La situazione straordinaria che il tessuto imprenditoriale italiano sta vivendo porterà molte imprese a inserire nella revisione del contratto clausole elastiche e flessibili in grado di ampliare maggiormente lo specchio delle eccezioni (quindi non solo calamità naturali ed eventi catastrofici, ma anche epidemie/pandemie). Se i contratti in essere sono già conclusi, il consiglio è di trovare lo spazio per rivisitare gli impegni presi anche per ciò che riguarda il mancato adempimento contrattuale, mentre se il contratto è ancora in fase di negoziazione è bene pensare a una ripartizione dei rischi. La tua impresa, quindi, farebbe bene a dotarsi di un paracadute, ovvero di una polizza che possa coprire le eventuali perdite dovute all’interruzione dell’attività.

 

Infografica esplicativa sulla revisione dei contratti già conclusi e in fase di negoziazione

 

La parola d’ordine in questa situazione del tutto straordinaria, quindi, è “rinegoziare” i rapporti commerciali con i propri clienti e fornitori, al fine di evitare un braccio di ferro sfiancante sotto tutti i punti di vista, soprattutto in sede legale.

 

Infografica good practice in fase di negoziazione contrattuale

 

Inadempienza contrattuale: le normative

In questo momento fuori dall’ordinario, l’obiettivo principale è quello di capire se tra i contratti in essere con clienti e fornitori siano già presenti delle clausole elastiche e flessibili specifiche sulla forza maggiore oppure è necessario far riferimento alle norme previste dall’ordinamento italiano. Tre, infatti, sono le tutele del Codice Civile da tenere in considerazione in casi come questi: • art. 1463 CC; • art. 1467 CC; • art. 1469 CC.

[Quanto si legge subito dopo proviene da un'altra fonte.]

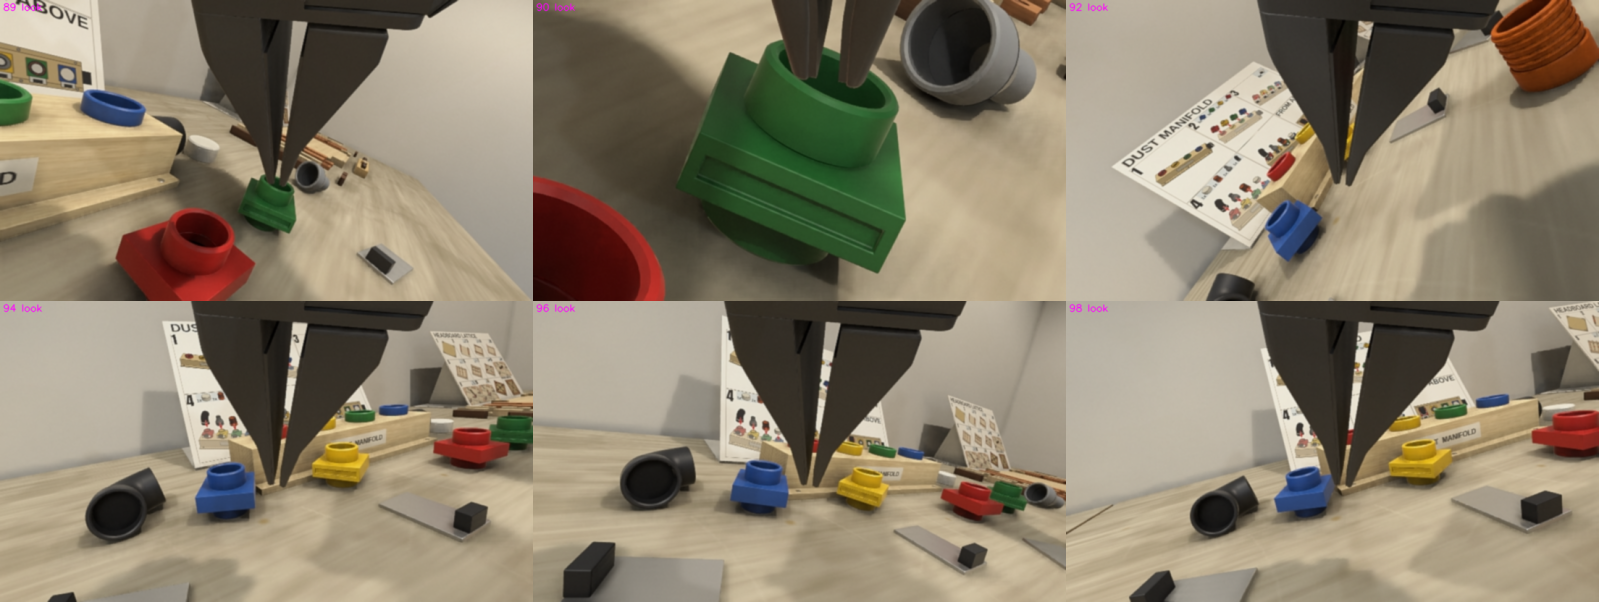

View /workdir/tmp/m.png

Infografica clausole elastiche e flessibili

Inoltre, sempre in materia di gestione di inadempienze contrattuali, impossibilità di rispettare impegni, consegne e scadenze prefissate si è espresso anche il neo-decreto Cura Italia. L’art. 91, infatti, chiarisce che il rispetto delle misure di sicurezza, prevenzione e di contenimento del Covid-19 è sempre valutato “ai fini dell’esclusione della responsabilità del debitore, anche ai fini dell’applicazione di eventuali decadenze o penali connesse a ritardi/omissioni degli adempimenti”. Quindi, l’obbligo di rimanere a casa e fermare tutte quelle attività non indispensabili per rispettare misure di sicurezza e prevenzione può essere fatto valere come causa di “forza maggiore”. In questo modo viene allontanato il rischio di risarcimento, penali o indennizzi dovuti a chi non ha potuto adempiere agli obblighi contrattuali. Ma occhio a non interpretare troppo alla leggera la norma: per far valere il mancato adempimento contrattuale è assolutamente necessario collegarlo in modo preciso a una delle misure anti-contagio adottate dal Governo italiano.